Over the past two and a half years, Bulletproof Stockings have played shows for their community and at women’s universities and festivals. But Arlene’s was the first time they rocked a well-known venue with a secular crowd. According to them, it has been difficult for places to agree to turn away half of an audience. Dalia and Perl had to hit the streets to gain signatures supporting their women-only show for Arlene’s to move forward with their performance. To their surprise, the night of the show brought a packed crowd, many intrigued by the novelty of a Hasidic all-girl band playing to an all-female crowd.


“We are making a conscious choice as two adult women to cut out half of our audience because we see how women are moved by an environment like that,” said Perl. “The energy is totally different. The girls are much nicer to each other. It is like a sisterhood.”

Although many women have been excited about the idea of a single sex space, Bulletproof Stockings has received a lot of backlash about their decision to close their shows to men.

“We had someone tell us we should make an apology to the people of the United States because we are such bigots,” said Dalia.

“Guys are really having a hard time with it. I think a lot of it has to do with the fact we are Hasidic. A lot of people have misconceptions. They say we are oppressed, because we are just 'baby machines,'” said Perl. “People are also running away with the feminist thing, saying we must hate men or be lesbians. No one is really getting what we are saying. We just want an all girl party. Is it that big of a deal?”

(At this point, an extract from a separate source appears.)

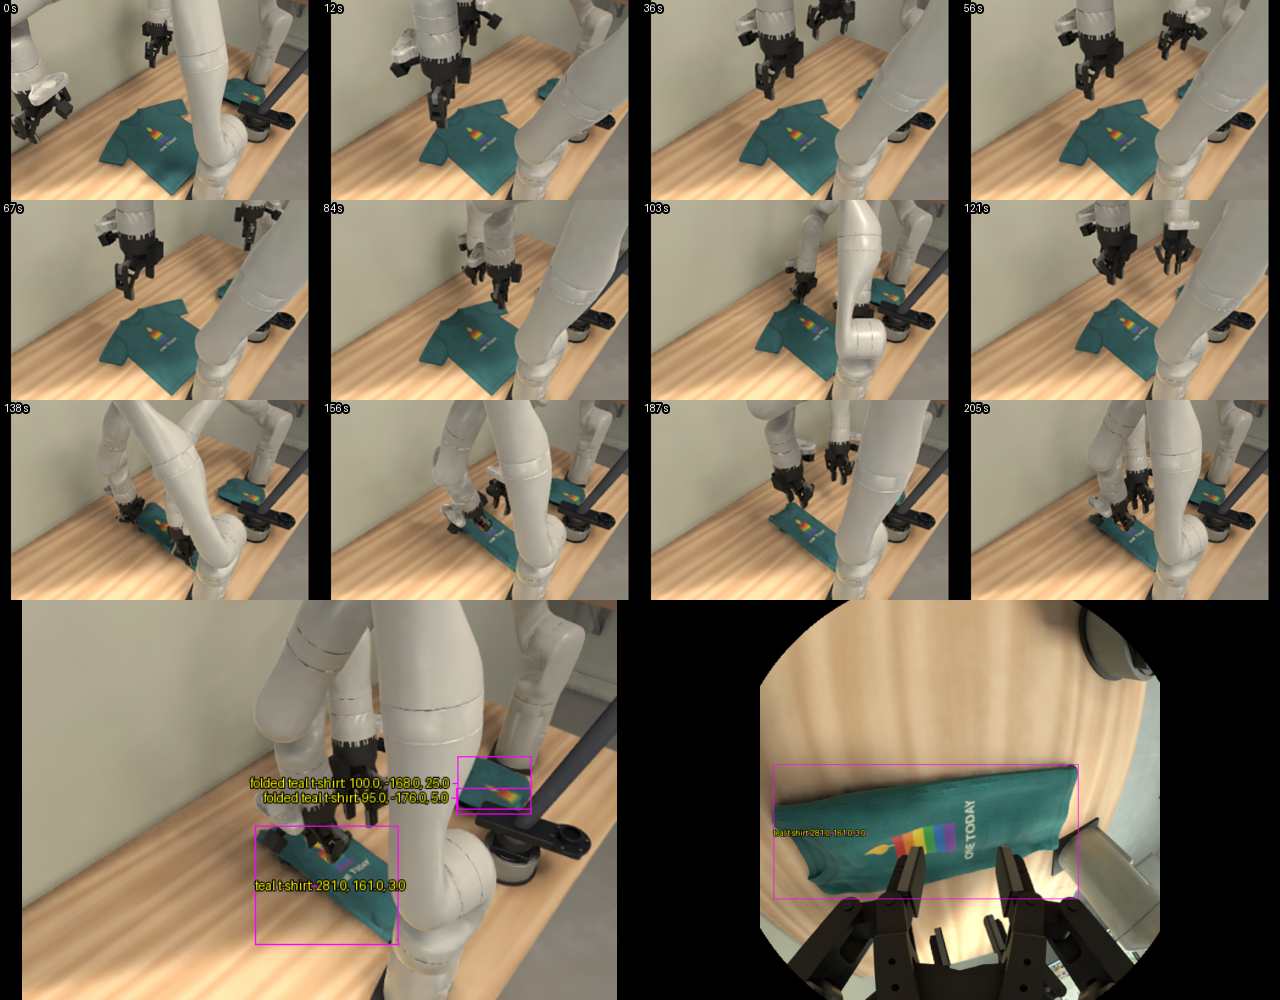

Many women have also accused Bulletproof Stockings of banning lesbians and transgender people or assuming that you must follow their rules of modesty to attend their shows.

“I think the main point that is getting brushed over is that our shows are for women. People ask can lesbians come? Can transgender people come?  If you’re a woman, come to our shows,” said Perl. “What if a guy comes in drag and gets in? Do I have to dress modestly? Can I come if I am not Jewish? Judaism does not preach that anyone else needs to keep the Torah.  We don’t enforce our laws on other people. We are who we are and hopefully girls will be excited and find inspiration in that. The more diverse our shows, the better.”

The ladies of Bulletproof Stockings are scheduled to play another women-only show at Matchless in Williamsburg, Brooklyn on September 10.